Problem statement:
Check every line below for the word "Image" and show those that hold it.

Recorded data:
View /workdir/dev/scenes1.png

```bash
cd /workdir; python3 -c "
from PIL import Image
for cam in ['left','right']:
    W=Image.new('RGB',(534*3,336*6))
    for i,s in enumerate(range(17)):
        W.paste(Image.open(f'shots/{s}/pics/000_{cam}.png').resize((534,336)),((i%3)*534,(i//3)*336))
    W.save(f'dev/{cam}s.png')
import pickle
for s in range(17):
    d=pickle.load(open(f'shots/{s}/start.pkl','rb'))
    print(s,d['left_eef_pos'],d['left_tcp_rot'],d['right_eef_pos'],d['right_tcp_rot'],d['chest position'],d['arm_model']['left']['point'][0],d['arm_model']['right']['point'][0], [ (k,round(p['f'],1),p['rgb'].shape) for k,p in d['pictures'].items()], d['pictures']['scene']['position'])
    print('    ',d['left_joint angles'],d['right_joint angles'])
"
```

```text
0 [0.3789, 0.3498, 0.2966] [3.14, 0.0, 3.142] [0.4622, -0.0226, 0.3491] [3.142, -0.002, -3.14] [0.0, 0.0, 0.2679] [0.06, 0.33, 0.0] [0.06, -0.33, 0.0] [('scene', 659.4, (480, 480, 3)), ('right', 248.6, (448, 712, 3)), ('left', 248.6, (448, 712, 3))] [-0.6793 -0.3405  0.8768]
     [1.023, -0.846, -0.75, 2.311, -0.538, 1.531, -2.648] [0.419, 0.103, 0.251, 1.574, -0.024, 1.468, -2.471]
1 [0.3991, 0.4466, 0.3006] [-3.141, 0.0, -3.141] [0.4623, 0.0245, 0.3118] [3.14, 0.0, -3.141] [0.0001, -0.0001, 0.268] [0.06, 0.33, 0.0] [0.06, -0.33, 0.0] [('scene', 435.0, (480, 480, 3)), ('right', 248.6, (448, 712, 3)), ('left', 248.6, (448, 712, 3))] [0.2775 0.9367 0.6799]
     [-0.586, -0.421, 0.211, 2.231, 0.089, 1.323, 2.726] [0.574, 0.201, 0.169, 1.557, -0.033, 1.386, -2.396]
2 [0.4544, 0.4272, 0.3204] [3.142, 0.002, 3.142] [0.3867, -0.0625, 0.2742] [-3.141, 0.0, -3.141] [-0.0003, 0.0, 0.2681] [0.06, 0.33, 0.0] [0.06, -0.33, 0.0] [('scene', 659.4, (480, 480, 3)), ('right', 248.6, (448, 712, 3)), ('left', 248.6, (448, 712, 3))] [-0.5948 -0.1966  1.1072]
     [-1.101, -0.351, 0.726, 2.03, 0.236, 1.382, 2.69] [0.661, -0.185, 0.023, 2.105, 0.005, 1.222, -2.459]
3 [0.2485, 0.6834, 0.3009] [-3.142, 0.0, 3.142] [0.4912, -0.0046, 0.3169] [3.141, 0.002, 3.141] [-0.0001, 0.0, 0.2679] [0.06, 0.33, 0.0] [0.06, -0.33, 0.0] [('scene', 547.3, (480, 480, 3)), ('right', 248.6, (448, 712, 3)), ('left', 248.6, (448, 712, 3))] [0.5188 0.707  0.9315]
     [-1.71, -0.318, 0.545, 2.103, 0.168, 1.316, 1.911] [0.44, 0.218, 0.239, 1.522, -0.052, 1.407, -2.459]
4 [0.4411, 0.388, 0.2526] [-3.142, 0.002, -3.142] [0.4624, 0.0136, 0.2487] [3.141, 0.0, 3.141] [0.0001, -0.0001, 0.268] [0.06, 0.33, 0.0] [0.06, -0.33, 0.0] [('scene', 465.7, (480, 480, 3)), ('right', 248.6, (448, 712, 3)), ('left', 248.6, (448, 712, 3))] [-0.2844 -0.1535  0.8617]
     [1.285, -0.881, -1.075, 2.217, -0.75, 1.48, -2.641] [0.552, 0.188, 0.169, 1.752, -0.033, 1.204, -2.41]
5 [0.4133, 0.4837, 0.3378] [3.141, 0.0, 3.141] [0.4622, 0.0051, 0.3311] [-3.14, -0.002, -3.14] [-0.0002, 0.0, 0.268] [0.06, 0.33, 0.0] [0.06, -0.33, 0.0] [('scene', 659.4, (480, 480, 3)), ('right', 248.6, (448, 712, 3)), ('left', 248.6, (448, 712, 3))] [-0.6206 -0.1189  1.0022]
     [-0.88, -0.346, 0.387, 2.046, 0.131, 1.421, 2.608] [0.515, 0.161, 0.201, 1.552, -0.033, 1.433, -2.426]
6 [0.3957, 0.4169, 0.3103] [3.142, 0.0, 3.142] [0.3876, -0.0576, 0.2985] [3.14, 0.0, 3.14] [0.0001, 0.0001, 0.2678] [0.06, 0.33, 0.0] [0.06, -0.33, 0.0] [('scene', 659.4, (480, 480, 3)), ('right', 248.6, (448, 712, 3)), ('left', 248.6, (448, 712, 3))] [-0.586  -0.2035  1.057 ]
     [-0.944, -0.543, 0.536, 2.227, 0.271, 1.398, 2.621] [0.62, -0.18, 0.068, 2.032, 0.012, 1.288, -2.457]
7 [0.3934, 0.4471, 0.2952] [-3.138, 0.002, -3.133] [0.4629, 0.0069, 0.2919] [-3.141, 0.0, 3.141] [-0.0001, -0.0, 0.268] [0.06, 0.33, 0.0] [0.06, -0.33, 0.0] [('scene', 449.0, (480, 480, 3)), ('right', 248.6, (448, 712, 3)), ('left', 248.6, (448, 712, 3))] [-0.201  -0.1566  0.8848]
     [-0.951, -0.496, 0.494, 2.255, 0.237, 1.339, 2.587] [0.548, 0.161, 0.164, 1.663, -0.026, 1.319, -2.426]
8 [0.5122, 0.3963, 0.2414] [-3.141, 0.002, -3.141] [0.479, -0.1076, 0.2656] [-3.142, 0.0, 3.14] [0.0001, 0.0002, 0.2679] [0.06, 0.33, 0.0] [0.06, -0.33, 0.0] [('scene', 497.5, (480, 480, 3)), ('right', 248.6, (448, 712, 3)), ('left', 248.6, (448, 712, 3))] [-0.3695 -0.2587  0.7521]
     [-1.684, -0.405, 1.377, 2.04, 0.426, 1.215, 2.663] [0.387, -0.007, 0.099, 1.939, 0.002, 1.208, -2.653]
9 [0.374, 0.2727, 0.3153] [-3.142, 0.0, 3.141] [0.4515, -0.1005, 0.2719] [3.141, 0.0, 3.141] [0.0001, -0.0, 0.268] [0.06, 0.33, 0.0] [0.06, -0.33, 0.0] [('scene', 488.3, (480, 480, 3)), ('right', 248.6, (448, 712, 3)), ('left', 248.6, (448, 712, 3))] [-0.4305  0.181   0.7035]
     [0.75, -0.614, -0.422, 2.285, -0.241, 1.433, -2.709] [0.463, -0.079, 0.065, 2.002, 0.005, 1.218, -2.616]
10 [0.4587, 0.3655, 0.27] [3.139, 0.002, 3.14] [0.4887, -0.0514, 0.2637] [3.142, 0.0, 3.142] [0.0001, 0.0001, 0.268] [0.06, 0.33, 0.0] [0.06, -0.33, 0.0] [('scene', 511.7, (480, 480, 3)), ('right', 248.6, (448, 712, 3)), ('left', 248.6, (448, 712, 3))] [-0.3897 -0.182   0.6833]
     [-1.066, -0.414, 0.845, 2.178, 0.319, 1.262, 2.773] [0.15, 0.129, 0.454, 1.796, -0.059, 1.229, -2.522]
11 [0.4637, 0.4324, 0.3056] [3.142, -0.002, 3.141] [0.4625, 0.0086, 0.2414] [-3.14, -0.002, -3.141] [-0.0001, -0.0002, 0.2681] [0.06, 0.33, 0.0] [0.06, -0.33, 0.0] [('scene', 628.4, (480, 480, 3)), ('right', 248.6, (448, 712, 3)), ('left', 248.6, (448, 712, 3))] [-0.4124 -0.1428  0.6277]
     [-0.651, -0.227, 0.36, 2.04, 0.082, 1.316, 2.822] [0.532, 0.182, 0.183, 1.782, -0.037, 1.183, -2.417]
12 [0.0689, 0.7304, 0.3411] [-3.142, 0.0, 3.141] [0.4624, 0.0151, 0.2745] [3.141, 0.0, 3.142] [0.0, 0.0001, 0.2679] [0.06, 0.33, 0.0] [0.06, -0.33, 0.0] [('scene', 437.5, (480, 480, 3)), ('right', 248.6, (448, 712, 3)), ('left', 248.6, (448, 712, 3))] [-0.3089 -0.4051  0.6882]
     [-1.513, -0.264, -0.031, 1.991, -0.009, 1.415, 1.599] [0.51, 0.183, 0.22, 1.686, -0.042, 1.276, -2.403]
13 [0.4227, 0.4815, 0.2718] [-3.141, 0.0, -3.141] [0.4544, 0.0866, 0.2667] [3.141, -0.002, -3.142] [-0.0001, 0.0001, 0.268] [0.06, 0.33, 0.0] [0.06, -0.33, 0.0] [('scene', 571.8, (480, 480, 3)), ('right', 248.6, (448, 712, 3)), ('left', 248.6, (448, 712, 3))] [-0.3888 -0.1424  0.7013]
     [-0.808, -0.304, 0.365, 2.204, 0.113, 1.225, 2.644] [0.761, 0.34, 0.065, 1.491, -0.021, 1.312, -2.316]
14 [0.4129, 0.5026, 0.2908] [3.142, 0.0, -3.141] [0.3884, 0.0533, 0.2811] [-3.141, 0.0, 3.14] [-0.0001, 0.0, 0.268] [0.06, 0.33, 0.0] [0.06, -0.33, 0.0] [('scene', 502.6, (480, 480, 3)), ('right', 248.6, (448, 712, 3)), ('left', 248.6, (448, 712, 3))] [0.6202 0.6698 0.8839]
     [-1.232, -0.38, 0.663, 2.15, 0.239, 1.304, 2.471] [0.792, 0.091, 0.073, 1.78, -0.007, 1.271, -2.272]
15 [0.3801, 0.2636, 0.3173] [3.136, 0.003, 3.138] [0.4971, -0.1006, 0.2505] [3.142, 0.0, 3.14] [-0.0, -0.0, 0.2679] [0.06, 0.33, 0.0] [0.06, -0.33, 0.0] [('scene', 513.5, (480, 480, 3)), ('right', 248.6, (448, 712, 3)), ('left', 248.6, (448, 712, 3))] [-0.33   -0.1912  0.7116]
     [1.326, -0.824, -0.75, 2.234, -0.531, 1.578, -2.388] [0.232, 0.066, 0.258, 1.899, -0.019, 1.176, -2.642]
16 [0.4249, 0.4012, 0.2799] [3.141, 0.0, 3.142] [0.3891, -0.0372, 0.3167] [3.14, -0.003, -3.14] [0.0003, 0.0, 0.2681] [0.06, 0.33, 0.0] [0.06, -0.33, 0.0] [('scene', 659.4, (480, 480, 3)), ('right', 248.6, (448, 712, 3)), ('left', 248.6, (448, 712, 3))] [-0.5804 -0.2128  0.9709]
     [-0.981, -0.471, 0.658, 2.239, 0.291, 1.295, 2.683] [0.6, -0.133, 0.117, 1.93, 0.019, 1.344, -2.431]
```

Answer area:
from PIL import Image
    W=Image.new('RGB',(534*3,336*6))
        W.paste(Image.open(f'shots/{s}/pics/000_{cam}.png').resize((534,336)),((i%3)*534,(i//3)*336))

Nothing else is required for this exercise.